Why is something that I will never know until I meet him on the other side.  I just have to learn to live with the questions.   He did leave me a long five or six page letter and I’m very grateful that I got that as I have met other widows who didn’t get a note but it didn’t really answer many questions.   A lot of details were on his bank password and how much the boat was worth and his managers contact info etc.   My memory is a little foggy but I do know that I didn’t get the note for several days after his death which still bothers me.

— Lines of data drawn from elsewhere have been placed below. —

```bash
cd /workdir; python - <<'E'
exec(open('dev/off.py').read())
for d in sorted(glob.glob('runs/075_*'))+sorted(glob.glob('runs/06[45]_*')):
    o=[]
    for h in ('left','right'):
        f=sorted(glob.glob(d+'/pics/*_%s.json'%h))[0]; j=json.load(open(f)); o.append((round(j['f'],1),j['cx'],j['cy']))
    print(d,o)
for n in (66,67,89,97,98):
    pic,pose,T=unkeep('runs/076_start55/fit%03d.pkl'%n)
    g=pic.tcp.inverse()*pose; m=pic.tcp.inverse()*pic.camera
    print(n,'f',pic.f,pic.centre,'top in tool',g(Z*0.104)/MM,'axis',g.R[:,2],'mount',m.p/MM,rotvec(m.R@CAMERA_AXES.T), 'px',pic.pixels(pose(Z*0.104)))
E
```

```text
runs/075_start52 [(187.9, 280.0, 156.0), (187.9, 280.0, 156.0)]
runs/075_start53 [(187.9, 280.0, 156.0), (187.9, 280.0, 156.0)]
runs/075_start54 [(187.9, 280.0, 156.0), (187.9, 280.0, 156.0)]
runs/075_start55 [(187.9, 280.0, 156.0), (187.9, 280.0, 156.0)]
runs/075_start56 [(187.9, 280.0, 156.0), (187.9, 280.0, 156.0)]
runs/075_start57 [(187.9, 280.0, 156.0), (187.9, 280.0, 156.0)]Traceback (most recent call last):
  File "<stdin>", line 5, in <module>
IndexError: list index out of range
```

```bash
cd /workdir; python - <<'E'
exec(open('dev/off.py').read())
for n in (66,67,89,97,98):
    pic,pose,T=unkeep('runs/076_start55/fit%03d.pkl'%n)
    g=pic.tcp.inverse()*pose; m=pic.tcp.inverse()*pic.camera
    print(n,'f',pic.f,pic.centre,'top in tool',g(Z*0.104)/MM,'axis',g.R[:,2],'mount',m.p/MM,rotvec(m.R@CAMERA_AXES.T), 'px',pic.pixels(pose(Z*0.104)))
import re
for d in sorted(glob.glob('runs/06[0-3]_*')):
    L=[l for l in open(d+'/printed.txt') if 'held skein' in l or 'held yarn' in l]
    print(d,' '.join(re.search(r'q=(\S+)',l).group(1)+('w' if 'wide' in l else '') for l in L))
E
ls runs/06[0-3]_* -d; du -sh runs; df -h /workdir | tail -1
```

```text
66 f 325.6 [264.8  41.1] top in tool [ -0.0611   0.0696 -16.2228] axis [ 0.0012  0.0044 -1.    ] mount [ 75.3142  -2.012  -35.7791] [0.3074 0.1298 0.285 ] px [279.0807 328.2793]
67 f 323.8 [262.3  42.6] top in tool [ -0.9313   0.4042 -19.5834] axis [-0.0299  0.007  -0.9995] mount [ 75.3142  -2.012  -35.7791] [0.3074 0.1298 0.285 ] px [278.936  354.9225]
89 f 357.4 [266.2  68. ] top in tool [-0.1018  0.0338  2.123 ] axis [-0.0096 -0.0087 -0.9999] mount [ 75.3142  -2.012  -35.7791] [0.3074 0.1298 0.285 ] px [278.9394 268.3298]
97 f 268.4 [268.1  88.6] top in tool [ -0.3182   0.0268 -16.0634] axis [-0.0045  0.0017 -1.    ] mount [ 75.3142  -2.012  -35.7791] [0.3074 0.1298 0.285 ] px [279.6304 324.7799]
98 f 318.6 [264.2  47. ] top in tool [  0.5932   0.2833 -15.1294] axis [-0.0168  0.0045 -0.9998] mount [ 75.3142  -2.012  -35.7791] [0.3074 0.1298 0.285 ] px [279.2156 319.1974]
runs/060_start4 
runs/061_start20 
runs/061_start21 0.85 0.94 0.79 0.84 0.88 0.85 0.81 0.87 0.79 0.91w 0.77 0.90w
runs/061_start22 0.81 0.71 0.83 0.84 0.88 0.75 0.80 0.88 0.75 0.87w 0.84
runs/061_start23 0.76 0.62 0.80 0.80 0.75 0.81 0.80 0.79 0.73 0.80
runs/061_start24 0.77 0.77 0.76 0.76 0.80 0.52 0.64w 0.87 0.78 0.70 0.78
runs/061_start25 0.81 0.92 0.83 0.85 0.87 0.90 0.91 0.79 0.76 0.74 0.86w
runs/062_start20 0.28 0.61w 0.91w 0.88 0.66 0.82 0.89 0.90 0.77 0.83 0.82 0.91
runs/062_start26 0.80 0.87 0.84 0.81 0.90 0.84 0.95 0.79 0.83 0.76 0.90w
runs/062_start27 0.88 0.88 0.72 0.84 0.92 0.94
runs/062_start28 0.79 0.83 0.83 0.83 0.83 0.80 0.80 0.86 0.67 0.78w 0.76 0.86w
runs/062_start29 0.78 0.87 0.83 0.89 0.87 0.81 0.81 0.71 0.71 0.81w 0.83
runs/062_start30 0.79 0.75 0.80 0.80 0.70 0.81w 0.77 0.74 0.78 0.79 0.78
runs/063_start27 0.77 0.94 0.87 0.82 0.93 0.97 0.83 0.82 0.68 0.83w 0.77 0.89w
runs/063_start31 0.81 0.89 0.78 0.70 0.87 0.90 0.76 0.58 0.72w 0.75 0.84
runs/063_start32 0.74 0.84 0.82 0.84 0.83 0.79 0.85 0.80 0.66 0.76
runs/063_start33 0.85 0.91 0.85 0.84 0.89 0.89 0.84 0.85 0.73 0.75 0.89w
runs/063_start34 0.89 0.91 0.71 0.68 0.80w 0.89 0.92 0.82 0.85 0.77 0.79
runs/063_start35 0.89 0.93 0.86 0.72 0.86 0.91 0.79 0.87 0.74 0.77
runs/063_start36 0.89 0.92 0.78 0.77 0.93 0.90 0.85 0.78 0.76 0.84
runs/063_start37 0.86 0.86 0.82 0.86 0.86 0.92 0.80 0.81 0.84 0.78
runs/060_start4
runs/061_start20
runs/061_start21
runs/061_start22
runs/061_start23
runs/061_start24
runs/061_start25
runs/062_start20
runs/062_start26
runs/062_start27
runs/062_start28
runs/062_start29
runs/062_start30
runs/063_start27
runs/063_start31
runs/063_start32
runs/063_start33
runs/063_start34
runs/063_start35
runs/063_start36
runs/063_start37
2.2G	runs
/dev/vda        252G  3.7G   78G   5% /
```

We were in complete shock and getting that right away would have helped just a little I think.   Not sure why the police held onto that.   They also held onto his  phone for several days and I was told they wanted to go through it to make sure there was nothing that would be disturbing to the family but I also wish they hadn’t done that.   I don’t know what, if anything, they may have erased from it.    His note started off “I have battled depression for a long time” and that floored me.  Absolutely floored me.    I had no idea.      He did say how much he loved the kids and to “tell them everyday that I love them but that I was just very, very sick”.   What I did know, or thought I knew,  is that he was very stressed out and it was affecting every aspect of his life.  Our life.  We talked about it so he had opportunity to tell me he was depressed but he didn’t.   Looking back now I can see the classic symptoms of depression but even if I knew then what I know now I’m not sure I would catch it.     I live with the guilt of not being able to help him, to stop him, and I’m not sure that will ever go away.   My boyfriend (more to come on him later), my family, my therapist and everyone tells me it’s not my fault for not knowing and I know that but deep down you run through those last weeks and months of conversations and texts and wonder if I could have saved him.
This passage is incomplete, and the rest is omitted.